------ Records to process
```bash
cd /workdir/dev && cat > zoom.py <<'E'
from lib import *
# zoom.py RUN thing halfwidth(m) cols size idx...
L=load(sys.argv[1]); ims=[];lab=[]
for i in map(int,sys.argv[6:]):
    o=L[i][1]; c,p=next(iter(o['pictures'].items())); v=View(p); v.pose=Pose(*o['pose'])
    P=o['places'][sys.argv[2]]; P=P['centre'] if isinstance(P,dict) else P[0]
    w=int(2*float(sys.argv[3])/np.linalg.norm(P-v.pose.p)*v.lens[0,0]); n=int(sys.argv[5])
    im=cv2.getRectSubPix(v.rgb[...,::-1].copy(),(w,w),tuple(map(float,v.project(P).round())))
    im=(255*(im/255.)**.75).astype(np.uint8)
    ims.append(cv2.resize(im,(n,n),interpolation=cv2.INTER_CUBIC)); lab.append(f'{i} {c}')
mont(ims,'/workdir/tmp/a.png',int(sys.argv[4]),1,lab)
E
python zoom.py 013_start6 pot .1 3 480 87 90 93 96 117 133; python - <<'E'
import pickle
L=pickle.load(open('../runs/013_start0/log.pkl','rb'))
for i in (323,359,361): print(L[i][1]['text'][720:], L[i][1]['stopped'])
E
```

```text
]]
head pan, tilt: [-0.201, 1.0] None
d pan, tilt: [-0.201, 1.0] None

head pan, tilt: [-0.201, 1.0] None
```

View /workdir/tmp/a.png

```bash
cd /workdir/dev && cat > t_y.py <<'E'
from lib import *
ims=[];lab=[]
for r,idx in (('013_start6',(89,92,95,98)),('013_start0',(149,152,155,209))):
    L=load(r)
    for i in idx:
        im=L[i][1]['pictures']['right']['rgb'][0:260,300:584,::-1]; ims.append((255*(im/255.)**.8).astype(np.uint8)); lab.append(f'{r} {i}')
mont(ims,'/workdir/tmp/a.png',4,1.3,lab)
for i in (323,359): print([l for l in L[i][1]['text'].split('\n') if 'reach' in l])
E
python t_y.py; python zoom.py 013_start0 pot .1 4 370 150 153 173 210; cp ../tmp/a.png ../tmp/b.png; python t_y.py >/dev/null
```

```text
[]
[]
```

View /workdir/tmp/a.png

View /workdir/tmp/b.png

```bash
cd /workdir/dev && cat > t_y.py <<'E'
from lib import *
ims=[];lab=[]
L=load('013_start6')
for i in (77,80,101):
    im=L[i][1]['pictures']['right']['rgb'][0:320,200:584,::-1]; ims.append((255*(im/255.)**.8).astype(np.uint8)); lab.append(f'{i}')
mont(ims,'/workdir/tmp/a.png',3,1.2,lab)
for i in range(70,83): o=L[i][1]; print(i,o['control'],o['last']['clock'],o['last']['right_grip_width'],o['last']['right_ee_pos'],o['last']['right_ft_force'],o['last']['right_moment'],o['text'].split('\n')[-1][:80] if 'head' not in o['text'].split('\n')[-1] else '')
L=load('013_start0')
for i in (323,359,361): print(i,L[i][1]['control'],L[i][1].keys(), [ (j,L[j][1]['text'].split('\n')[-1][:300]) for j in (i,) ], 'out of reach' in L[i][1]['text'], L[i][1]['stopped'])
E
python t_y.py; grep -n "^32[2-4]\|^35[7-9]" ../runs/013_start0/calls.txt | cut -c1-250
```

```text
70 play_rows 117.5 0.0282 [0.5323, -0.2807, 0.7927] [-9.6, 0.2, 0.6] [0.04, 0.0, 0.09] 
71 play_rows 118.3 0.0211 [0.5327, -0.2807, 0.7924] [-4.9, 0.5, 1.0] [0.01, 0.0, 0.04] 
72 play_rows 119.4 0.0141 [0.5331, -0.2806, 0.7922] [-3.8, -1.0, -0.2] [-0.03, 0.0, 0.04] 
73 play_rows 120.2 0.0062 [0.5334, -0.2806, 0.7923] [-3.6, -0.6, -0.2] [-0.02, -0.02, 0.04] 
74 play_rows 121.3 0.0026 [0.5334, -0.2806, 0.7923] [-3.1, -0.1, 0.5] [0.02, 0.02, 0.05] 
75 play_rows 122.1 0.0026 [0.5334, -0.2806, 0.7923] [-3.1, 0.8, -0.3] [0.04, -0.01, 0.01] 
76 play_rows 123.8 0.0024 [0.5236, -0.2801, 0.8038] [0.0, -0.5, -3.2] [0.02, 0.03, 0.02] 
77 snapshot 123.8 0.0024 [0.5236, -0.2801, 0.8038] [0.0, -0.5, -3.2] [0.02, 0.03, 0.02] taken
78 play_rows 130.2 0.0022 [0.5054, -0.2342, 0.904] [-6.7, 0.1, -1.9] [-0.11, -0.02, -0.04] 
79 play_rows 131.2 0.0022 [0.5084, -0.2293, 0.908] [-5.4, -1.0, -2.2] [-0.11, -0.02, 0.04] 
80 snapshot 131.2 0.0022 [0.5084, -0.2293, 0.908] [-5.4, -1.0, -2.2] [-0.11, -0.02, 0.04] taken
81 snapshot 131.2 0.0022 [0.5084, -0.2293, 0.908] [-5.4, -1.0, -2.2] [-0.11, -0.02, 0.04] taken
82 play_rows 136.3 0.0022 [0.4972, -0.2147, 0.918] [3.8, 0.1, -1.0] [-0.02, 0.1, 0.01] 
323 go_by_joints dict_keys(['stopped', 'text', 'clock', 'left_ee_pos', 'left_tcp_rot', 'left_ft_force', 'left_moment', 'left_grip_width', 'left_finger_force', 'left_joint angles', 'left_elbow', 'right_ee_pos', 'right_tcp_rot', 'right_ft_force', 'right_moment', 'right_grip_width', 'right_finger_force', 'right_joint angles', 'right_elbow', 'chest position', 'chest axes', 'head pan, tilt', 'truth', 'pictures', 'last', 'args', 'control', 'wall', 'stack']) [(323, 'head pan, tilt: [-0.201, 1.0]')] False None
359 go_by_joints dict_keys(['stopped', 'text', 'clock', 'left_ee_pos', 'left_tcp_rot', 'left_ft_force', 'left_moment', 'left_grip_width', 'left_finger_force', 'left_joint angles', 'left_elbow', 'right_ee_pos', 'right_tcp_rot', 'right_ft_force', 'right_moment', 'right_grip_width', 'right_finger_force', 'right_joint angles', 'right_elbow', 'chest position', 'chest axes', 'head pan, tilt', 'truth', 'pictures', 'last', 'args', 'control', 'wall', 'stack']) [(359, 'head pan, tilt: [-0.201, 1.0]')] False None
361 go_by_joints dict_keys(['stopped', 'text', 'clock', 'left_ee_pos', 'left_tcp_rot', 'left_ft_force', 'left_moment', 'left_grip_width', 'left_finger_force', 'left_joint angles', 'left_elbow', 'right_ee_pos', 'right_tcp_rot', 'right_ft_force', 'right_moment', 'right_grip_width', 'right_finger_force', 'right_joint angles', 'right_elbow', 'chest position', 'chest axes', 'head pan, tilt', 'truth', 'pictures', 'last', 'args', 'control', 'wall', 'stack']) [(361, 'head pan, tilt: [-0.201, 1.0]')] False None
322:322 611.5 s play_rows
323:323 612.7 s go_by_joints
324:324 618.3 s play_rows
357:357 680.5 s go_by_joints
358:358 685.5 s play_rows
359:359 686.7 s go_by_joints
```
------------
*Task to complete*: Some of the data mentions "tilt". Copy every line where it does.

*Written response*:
head pan, tilt: [-0.201, 1.0] None
d pan, tilt: [-0.201, 1.0] None
head pan, tilt: [-0.201, 1.0] None
323 go_by_joints dict_keys(['stopped', 'text', 'clock', 'left_ee_pos', 'left_tcp_rot', 'left_ft_force', 'left_moment', 'left_grip_width', 'left_finger_force', 'left_joint angles', 'left_elbow', 'right_ee_pos', 'right_tcp_rot', 'right_ft_force', 'right_moment', 'right_grip_width', 'right_finger_force', 'right_joint angles', 'right_elbow', 'chest position', 'chest axes', 'head pan, tilt', 'truth', 'pictures', 'last', 'args', 'control', 'wall', 'stack']) [(323, 'head pan, tilt: [-0.201, 1.0]')] False None
359 go_by_joints dict_keys(['stopped', 'text', 'clock', 'left_ee_pos', 'left_tcp_rot', 'left_ft_force', 'left_moment', 'left_grip_width', 'left_finger_force', 'left_joint angles', 'left_elbow', 'right_ee_pos', 'right_tcp_rot', 'right_ft_force', 'right_moment', 'right_grip_width', 'right_finger_force', 'right_joint angles', 'right_elbow', 'chest position', 'chest axes', 'head pan, tilt', 'truth', 'pictures', 'last', 'args', 'control', 'wall', 'stack']) [(359, 'head pan, tilt: [-0.201, 1.0]')] False None
361 go_by_joints dict_keys(['stopped', 'text', 'clock', 'left_ee_pos', 'left_tcp_rot', 'left_ft_force', 'left_moment', 'left_grip_width', 'left_finger_force', 'left_joint angles', 'left_elbow', 'right_ee_pos', 'right_tcp_rot', 'right_ft_force', 'right_moment', 'right_grip_width', 'right_finger_force', 'right_joint angles', 'right_elbow', 'chest position', 'chest axes', 'head pan, tilt', 'truth', 'pictures', 'last', 'args', 'control', 'wall', 'stack']) [(361, 'head pan, tilt: [-0.201, 1.0]')] False None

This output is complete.